А куда его лучше пригласить? — спросила себя Рита, докрашивая удлиняющей тушью ресницы на правом глазу. И вообще — надо ли его приглашать?

Она аккуратно водила кисточкой, опасаясь мазнуть веко, по которому уже прошлась сероватыми тенями. У нее своя технология «боевой раскраски» — чуть-чуть выявить и проявить, как она называла процесс достижения красоты.

С годами Рита обнаружила, что у нее замечательного качества кожа, она досталась ей от рождения, тонкие черты лица.

Может, она в отца? Мать никогда ничего не говорила о нем, сколько Рита ни приставала в детстве. А потом, повзрослев, утратила всякий интерес, как утрачиваешь его к тому, что не дано тебе знать наверняка — например, есть ли жизнь после смерти. Может, есть, а может, и нет.

А однажды Рита подошла к проблеме собственного появления на свет и того проще: есть ты, есть твоя жизнь в определенный отрезок вечности, ты должна ее прожить как сможешь, исходя из того, что тебе дано и что у тебя есть. Поэтому в данной ситуации нет никакой разницы, какой мужчина был твоим отцом. Все, что он мог тебе дать, в твоих генах. А — что именно — сама почувствуешь и воспользуешься, если найдешь чем воспользоваться.

Саше Решетникову дано все, что только можно дать человеку, подумала она, вспоминая о вчерашней встрече. Ну конечно, Рита прикрыла глаз и поджала губы, пройдясь кисточкой в последний раз, не мог он на нее смотреть в школе. Зачем она ему такая, какой была? Но воспитанный, ни в чем никогда не нуждавшийся мальчик был хорош со всеми, а она в него тайно влюбилась. «Руби дерево по себе», — снова проскрипел в ушах голос матери, когда она заподозрила в дочери чрезмерное возбуждение при имени Саша Решетников. Рита хорошо помнила, как она едва не отрезала свою толстую длинную косу, когда девчонки начали стричься чуть не под ноль, потому что прошел слух, что Решетникову нравятся стриженые. Как потом оказалось, слух пустила Морозова, потому что у нее самой было три волосинки на голове…

Мать как будто ждала каждый день, что Рита сделает что-то не то и не так, а если это происходило, то лицо ее сияло. Большое, круглое лицо, всегда сильно накрашенное, обращенное к ней, так и вопило на весь мир: «А что я тебе говорила!»

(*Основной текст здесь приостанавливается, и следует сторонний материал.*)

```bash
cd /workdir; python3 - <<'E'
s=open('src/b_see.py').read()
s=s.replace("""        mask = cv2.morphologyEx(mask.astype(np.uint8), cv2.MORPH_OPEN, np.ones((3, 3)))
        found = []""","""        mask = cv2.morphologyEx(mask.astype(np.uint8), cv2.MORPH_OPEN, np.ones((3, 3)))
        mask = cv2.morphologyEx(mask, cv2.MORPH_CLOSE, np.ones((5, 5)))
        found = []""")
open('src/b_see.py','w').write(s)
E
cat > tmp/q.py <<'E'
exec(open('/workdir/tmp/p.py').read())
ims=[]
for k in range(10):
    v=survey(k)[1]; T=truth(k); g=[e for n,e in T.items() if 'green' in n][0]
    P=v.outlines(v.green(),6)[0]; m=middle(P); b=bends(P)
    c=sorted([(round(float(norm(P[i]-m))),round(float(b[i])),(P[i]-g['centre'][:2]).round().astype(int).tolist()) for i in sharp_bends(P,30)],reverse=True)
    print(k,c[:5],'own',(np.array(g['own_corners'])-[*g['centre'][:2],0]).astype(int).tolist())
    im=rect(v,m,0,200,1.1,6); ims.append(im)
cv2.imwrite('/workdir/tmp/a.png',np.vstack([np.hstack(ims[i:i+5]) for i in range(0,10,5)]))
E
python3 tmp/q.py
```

Но Бог с ней, одернула себя Рита. Мать, такая, какой была, — это одно из условий ее жизненной задачи. Но ее больше нет. А Рита есть.

Рита засунула щеточку в футляр, закрутила и положила тушь в косметичку. А как он вчера на нее смотрел! Рита усмехнулась. Но Сорокин-то, Сорокин! Да его чуть кондрашка не хватил. Как это он запел? «Ма… Маку… Макеева».

А тоже сообразительный какой, обнимать — за деньги! Но Рита и сама не растерялась: хорош гусь, обнимать — ее, а деньги — ему. Ну и Решетников вовремя проблему разрешил, как всегда, выступил, не растерялся: кто Риту привел — тому половина. Сорока вовремя понял, что с ними не слишком-то заработаешь.

Рита улыбнулась. Взрослые, а оказались в школьной обстановке — и снова прежние привычки полезли наружу.

Хорошо, с лицом полный порядок. Еще раз она прошлась расческой по светлым волосам, которые сейчас были отпущены до плеч. Волосы густые и блестящие. Красивые волосы, ни у кого из пришедших вчера на встречу таких не было, сожгли краской, химией или, может, жизнью.